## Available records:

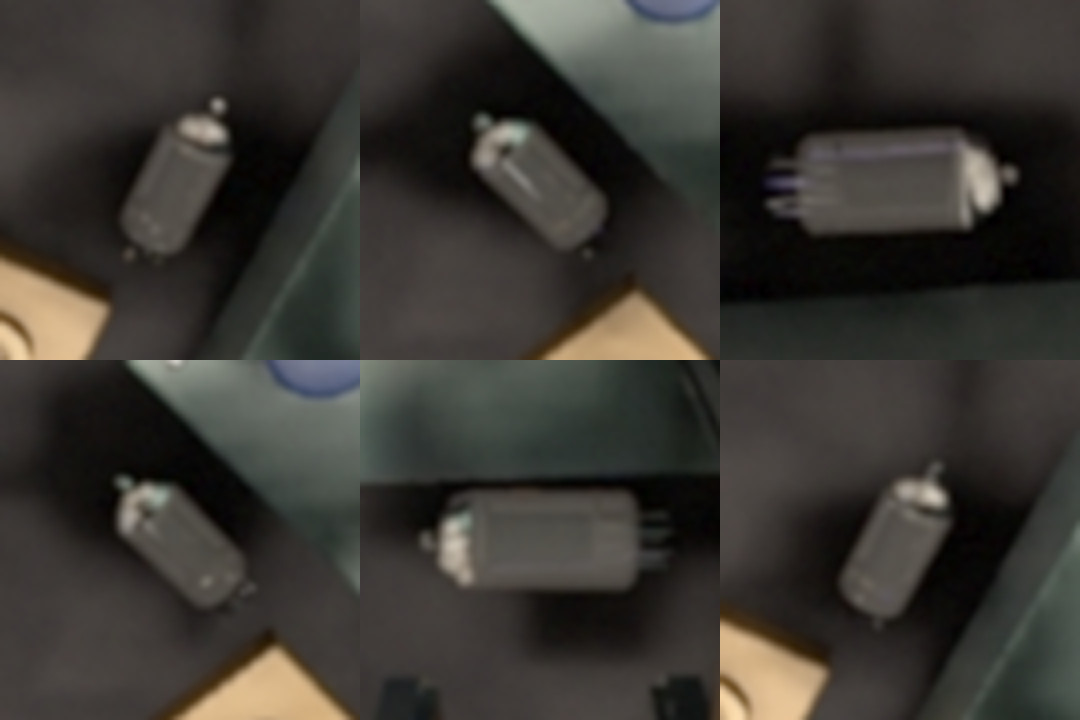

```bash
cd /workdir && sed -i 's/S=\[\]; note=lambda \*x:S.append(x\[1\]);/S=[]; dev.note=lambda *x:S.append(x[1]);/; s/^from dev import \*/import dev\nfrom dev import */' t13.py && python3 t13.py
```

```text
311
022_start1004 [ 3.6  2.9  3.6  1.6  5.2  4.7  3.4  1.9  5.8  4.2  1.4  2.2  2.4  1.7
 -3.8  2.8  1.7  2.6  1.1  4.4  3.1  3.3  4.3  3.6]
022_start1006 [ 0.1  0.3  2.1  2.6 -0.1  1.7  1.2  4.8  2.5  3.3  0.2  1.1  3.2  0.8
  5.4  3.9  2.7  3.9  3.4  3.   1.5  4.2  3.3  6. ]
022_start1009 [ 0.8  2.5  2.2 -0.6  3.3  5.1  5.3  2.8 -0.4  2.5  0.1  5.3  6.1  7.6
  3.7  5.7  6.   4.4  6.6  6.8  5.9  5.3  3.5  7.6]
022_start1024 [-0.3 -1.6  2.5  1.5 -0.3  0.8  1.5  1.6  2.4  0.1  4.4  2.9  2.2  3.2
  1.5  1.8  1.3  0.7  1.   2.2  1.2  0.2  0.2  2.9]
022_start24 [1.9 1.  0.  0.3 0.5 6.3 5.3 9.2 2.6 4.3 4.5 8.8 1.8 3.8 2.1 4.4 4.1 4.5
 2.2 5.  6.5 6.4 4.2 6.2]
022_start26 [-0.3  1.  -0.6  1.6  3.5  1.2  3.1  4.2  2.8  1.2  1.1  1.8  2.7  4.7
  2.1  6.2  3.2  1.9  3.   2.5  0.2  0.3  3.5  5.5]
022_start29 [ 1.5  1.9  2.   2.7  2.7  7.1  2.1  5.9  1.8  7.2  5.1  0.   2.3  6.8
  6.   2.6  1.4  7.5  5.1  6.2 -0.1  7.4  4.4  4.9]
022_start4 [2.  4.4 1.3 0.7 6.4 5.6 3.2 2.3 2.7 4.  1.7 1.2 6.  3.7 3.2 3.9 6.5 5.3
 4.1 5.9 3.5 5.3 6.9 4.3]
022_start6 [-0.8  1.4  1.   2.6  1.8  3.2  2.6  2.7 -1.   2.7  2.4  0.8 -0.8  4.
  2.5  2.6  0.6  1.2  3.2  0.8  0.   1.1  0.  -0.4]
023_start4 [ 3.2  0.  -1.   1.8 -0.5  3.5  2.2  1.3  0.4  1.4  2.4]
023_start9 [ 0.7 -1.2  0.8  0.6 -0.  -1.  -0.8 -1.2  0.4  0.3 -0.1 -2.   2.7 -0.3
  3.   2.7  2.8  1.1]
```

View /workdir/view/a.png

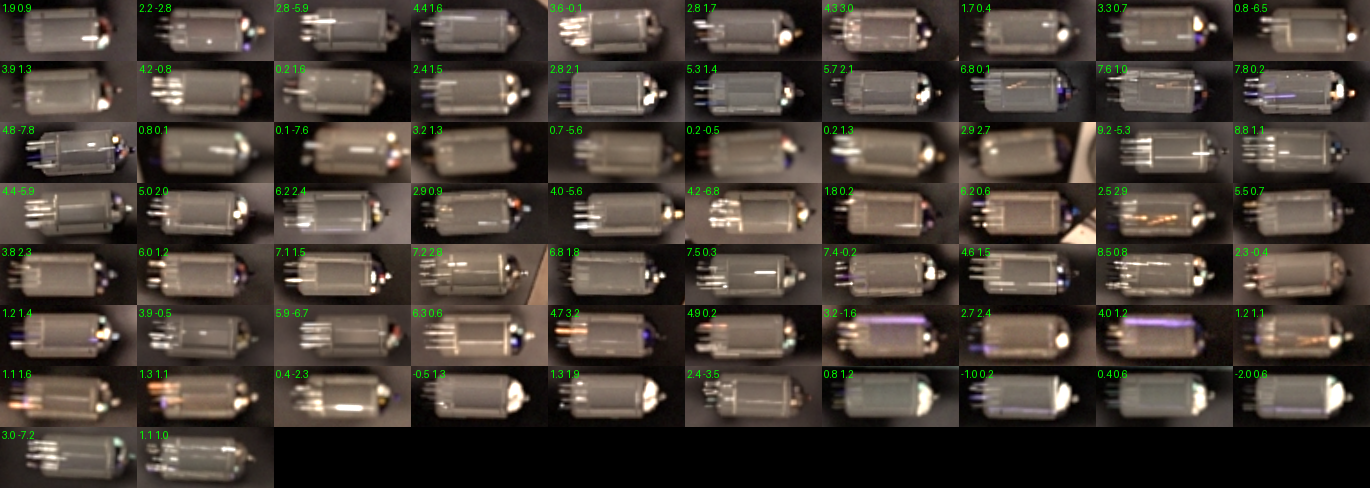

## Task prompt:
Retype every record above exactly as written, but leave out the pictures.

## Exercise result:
```bash
cd /workdir && sed -i 's/S=\[\]; note=lambda \*x:S.append(x\[1\]);/S=[]; dev.note=lambda *x:S.append(x[1]);/; s/^from dev import \*/import dev\nfrom dev import */' t13.py && python3 t13.py
```

```text
311
022_start1004 [ 3.6  2.9  3.6  1.6  5.2  4.7  3.4  1.9  5.8  4.2  1.4  2.2  2.4  1.7
 -3.8  2.8  1.7  2.6  1.1  4.4  3.1  3.3  4.3  3.6]
022_start1006 [ 0.1  0.3  2.1  2.6 -0.1  1.7  1.2  4.8  2.5  3.3  0.2  1.1  3.2  0.8
  5.4  3.9  2.7  3.9  3.4  3.   1.5  4.2  3.3  6. ]
022_start1009 [ 0.8  2.5  2.2 -0.6  3.3  5.1  5.3  2.8 -0.4  2.5  0.1  5.3  6.1  7.6
  3.7  5.7  6.   4.4  6.6  6.8  5.9  5.3  3.5  7.6]
022_start1024 [-0.3 -1.6  2.5  1.5 -0.3  0.8  1.5  1.6  2.4  0.1  4.4  2.9  2.2  3.2
  1.5  1.8  1.3  0.7  1.   2.2  1.2  0.2  0.2  2.9]
022_start24 [1.9 1.  0.  0.3 0.5 6.3 5.3 9.2 2.6 4.3 4.5 8.8 1.8 3.8 2.1 4.4 4.1 4.5
 2.2 5.  6.5 6.4 4.2 6.2]
022_start26 [-0.3  1.  -0.6  1.6  3.5  1.2  3.1  4.2  2.8  1.2  1.1  1.8  2.7  4.7
  2.1  6.2  3.2  1.9  3.   2.5  0.2  0.3  3.5  5.5]
022_start29 [ 1.5  1.9  2.   2.7  2.7  7.1  2.1  5.9  1.8  7.2  5.1  0.   2.3  6.8
  6.   2.6  1.4  7.5  5.1  6.2 -0.1  7.4  4.4  4.9]
022_start4 [2.  4.4 1.3 0.7 6.4 5.6 3.2 2.3 2.7 4.  1.7 1.2 6.  3.7 3.2 3.9 6.5 5.3
 4.1 5.9 3.5 5.3 6.9 4.3]
022_start6 [-0.8  1.4  1.   2.6  1.8  3.2  2.6  2.7 -1.   2.7  2.4  0.8 -0.8  4.
  2.5  2.6  0.6  1.2  3.2  0.8  0.   1.1  0.  -0.4]
023_start4 [ 3.2  0.  -1.   1.8 -0.5  3.5  2.2  1.3  0.4  1.4  2.4]
023_start9 [ 0.7 -1.2  0.8  0.6 -0.  -1.  -0.8 -1.2  0.4  0.3 -0.1 -2.   2.7 -0.3
  3.   2.7  2.8  1.1]
```

View /workdir/view/a.png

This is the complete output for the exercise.